In 2011, when WhatsApp had "tens of millions" of users, the Financial Times said it had "done to SMS ... what Skype did to international calling." Now that the cross-platform messaging app has hit 250 million active users, that statement rings truer than ever.

WhatsApp is available for iPhone, BlackBerry, Windows Phone, Android and Nokia, so it's not limited to a platform like Apple's iMessage. The service lets you send messages to users on any of the supported platforms without paying anything except your standard mobile data fee (and, for some versions of the app, a one-time $1 fee). It has support for images, video messages, audio notes, group chat and more.

Even though it launched only four years ago, in 2009, WhatsApp's userbase is impressive in comparison to other communication platforms.
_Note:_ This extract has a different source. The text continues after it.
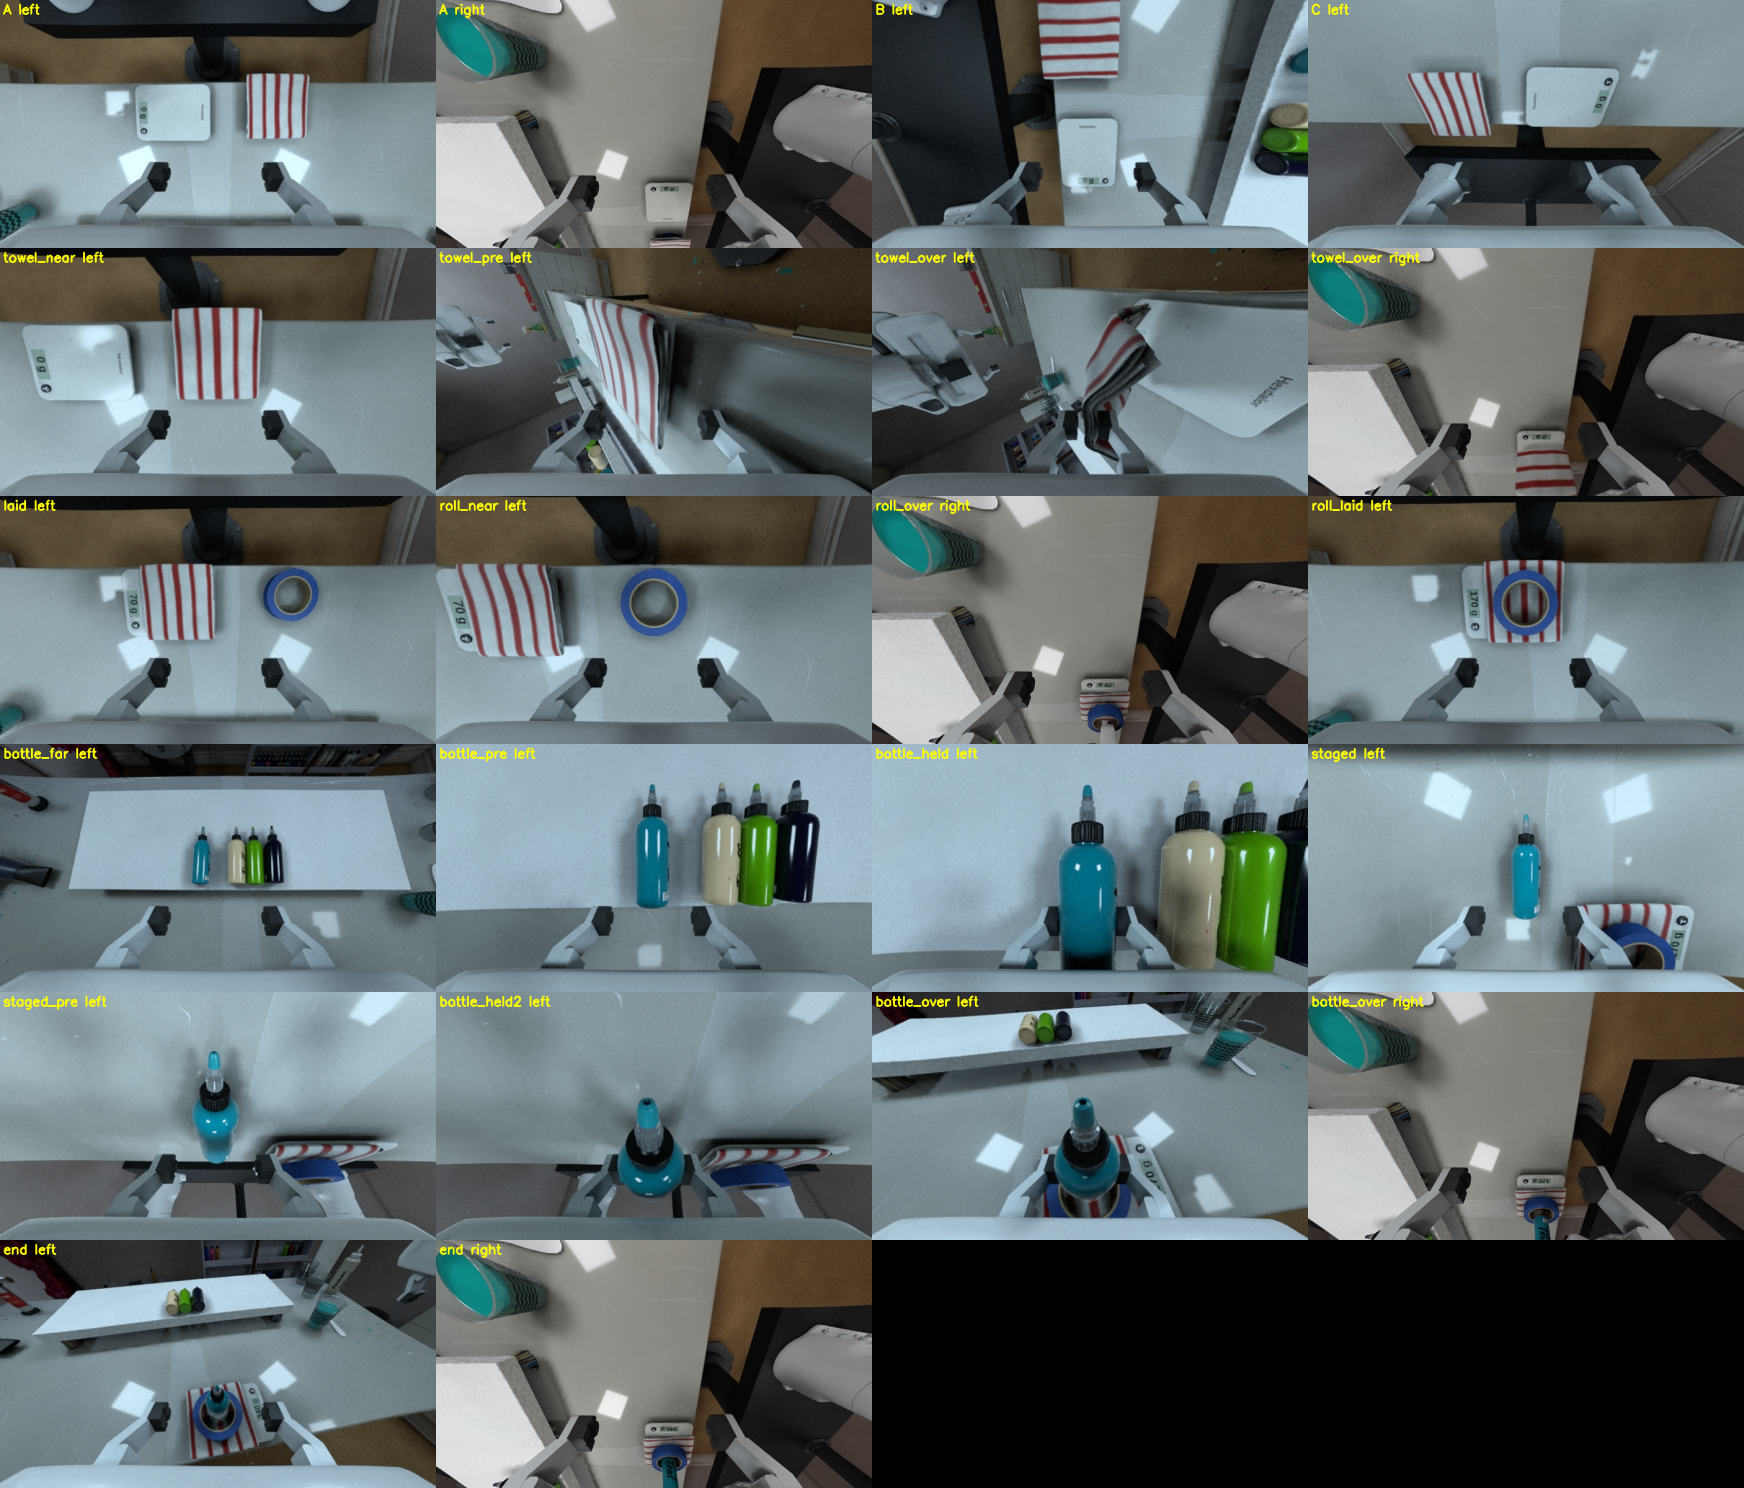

Video-chat service Skype, which launched in 2003, had 280 million active users as of October 2012. As it marked its seventh birthday in March, Twitter celebrated 200 million active users.

Much of WhatsApp's popularity can be credited to international users, who face high SMS costs while texting across borders. As you can imagine, that kind of workaround to traditional carriers stirs controversy on a couple of levels. In addition to depriving carriers of "revenue from international calls and texts," a recent Reuters report said, communication on the app is hard for states to monitor. Because of this, Saudi Arabia plans to block WhatsApp "within weeks" if the firm doesn't "comply with requirements set by the kingdom's telecom regulator."